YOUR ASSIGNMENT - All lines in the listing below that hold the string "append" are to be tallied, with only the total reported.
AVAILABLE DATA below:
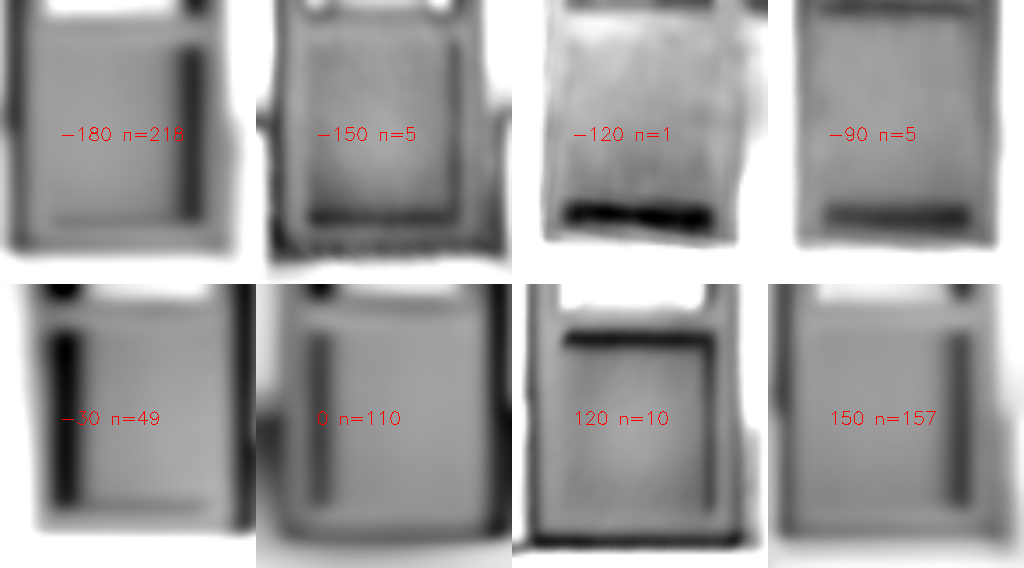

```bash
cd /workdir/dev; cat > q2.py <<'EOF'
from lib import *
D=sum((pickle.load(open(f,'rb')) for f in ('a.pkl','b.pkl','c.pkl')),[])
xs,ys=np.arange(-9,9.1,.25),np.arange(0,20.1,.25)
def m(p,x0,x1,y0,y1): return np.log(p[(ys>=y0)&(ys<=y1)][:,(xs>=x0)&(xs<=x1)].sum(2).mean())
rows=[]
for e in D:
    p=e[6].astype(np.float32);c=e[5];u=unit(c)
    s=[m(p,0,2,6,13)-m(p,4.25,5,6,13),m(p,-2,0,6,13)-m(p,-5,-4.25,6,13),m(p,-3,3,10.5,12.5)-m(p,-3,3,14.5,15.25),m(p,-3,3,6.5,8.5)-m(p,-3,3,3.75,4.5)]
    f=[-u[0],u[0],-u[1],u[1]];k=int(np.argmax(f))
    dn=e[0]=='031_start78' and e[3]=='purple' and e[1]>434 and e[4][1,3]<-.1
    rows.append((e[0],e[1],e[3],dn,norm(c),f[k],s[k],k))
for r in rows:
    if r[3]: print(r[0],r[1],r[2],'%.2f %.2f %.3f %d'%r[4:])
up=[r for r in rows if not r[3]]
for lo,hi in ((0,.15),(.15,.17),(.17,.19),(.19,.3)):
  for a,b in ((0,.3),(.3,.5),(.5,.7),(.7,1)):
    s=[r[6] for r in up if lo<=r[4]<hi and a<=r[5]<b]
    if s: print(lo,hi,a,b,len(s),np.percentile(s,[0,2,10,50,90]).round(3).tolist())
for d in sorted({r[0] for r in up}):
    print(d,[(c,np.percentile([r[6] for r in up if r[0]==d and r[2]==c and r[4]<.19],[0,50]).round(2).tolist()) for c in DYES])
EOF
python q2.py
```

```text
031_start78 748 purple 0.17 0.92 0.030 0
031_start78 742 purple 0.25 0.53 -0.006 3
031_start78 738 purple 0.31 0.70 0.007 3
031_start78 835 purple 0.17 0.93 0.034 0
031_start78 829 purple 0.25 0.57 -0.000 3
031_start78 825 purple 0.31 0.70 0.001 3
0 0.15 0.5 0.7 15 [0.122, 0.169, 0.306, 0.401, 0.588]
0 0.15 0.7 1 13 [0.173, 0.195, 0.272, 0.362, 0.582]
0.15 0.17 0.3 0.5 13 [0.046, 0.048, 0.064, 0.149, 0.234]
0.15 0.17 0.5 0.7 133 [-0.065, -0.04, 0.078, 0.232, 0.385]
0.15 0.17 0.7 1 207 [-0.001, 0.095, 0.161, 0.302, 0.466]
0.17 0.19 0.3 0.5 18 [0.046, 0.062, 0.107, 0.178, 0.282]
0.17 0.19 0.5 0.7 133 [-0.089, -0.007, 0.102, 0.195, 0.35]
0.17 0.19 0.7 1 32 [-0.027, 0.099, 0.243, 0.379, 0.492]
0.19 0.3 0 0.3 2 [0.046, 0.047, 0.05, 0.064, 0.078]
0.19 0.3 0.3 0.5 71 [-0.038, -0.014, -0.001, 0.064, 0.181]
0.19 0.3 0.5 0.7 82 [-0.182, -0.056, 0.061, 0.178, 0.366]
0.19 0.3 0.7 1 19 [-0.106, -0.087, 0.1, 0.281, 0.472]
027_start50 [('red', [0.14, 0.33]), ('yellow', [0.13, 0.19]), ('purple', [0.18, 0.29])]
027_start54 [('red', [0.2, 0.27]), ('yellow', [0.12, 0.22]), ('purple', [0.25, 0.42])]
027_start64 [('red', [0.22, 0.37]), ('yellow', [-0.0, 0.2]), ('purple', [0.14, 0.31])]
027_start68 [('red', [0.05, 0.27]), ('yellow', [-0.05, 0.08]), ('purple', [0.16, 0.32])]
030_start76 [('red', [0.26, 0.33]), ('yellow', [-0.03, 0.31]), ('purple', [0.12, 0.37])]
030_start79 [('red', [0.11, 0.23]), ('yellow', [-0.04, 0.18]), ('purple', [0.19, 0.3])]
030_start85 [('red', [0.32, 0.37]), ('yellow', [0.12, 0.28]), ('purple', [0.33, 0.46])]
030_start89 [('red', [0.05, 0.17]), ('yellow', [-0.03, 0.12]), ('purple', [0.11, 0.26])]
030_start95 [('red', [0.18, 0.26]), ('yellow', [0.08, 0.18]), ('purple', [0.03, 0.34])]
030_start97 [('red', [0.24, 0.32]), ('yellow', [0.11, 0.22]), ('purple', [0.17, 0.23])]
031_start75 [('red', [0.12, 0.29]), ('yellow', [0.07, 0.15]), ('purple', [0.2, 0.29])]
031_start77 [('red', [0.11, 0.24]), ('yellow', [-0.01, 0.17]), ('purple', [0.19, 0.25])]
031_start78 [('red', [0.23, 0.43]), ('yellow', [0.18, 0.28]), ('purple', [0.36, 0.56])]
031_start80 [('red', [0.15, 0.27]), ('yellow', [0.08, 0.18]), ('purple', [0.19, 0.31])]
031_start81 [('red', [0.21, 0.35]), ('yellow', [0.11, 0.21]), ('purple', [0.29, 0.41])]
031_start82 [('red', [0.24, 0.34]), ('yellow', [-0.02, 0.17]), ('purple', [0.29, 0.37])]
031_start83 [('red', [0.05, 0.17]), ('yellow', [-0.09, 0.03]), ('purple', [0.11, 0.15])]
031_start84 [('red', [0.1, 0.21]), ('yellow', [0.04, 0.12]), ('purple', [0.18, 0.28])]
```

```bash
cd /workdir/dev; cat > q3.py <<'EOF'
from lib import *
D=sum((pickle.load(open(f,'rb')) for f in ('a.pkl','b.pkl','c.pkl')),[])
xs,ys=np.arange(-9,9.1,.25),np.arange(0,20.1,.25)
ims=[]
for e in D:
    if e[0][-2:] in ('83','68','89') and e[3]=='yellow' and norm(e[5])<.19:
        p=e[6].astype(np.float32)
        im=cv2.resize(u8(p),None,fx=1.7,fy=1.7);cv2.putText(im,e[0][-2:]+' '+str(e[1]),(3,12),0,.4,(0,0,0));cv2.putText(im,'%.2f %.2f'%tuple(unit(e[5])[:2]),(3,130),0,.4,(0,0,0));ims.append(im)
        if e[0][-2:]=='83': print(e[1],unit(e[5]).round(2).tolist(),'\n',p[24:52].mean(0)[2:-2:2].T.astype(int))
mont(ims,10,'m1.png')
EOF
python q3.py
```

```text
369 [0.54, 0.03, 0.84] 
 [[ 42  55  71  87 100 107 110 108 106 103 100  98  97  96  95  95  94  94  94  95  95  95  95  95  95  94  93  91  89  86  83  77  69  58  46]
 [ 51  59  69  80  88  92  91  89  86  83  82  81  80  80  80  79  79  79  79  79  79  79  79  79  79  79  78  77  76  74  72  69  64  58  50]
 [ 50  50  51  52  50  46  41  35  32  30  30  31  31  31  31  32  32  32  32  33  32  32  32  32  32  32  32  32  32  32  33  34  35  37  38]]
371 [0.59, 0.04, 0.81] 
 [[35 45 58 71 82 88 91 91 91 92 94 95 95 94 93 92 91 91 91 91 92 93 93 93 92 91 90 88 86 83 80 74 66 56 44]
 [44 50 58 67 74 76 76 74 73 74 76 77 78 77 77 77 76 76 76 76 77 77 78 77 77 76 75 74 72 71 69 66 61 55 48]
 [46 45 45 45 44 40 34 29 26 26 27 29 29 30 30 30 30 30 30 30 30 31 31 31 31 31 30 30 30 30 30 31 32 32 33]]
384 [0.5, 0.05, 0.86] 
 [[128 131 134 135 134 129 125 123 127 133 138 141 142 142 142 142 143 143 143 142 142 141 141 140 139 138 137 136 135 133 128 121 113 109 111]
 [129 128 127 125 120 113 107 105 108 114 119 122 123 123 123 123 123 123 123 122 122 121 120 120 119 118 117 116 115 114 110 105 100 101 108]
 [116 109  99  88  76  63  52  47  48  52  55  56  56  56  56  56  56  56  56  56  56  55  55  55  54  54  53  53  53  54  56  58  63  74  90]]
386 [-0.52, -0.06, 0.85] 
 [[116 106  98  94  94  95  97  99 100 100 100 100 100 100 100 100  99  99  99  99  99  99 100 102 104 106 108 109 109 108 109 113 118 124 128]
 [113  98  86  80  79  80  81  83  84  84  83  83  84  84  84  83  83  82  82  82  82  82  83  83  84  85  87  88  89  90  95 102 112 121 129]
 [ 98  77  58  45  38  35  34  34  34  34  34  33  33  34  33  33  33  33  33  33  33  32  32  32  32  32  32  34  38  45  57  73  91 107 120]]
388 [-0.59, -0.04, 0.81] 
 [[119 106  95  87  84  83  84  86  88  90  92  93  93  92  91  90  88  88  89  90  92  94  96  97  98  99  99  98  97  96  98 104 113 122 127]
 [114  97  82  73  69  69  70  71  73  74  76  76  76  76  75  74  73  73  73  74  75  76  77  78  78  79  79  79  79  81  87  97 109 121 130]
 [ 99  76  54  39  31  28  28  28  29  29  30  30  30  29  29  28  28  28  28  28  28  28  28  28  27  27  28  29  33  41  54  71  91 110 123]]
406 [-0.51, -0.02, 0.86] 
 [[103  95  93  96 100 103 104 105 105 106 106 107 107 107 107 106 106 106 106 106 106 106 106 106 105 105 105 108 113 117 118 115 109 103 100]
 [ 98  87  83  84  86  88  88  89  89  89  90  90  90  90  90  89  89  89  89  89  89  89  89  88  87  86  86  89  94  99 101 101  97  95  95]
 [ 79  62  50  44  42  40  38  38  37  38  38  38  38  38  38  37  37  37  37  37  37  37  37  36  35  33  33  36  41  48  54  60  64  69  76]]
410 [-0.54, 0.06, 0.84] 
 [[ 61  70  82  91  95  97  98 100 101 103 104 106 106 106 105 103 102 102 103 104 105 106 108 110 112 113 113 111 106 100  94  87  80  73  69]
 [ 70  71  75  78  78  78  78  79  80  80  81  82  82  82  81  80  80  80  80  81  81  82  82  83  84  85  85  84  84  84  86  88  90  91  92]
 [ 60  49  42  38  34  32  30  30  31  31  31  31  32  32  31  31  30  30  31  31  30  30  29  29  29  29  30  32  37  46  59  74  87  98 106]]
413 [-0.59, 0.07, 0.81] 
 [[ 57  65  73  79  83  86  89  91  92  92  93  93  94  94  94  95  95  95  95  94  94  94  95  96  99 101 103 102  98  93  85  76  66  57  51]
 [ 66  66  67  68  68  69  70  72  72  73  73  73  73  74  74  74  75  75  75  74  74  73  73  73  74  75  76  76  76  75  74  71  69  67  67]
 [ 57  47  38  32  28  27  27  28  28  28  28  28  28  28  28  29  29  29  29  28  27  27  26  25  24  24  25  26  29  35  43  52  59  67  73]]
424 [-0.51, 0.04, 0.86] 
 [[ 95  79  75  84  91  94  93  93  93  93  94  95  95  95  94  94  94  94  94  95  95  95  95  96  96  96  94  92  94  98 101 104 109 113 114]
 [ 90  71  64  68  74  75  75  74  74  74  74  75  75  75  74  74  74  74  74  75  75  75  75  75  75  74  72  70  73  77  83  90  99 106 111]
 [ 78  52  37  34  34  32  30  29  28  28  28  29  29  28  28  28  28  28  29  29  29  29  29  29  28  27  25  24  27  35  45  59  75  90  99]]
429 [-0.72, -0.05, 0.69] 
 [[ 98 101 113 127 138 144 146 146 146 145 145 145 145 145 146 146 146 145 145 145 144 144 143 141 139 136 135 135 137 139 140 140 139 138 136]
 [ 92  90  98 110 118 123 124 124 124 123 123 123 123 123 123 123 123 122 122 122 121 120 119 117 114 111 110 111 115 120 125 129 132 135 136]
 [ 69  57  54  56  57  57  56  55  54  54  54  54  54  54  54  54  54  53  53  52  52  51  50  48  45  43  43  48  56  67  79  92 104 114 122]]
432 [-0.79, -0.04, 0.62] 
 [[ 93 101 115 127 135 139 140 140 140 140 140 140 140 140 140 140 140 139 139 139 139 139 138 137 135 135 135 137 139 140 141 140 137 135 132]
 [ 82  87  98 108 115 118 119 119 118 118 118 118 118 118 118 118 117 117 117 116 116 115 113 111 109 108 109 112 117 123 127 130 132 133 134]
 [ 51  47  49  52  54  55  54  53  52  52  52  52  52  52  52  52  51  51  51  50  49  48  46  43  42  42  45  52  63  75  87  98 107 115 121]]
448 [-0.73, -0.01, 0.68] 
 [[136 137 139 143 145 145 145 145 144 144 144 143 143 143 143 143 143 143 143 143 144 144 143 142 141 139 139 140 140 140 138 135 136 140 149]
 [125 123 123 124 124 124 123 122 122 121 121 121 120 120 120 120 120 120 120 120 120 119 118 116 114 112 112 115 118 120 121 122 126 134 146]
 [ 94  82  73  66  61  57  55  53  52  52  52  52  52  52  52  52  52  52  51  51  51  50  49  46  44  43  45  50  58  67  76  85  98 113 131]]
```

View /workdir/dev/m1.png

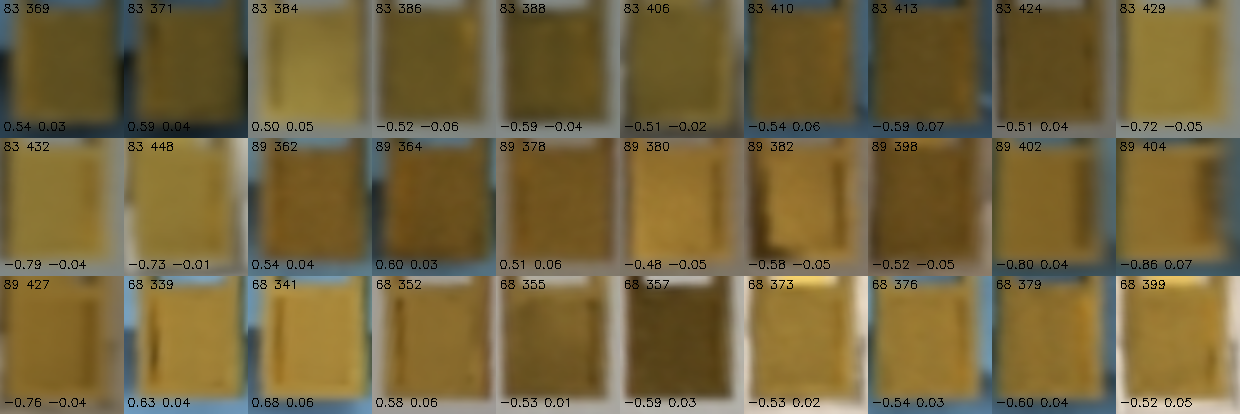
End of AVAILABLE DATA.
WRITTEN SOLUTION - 2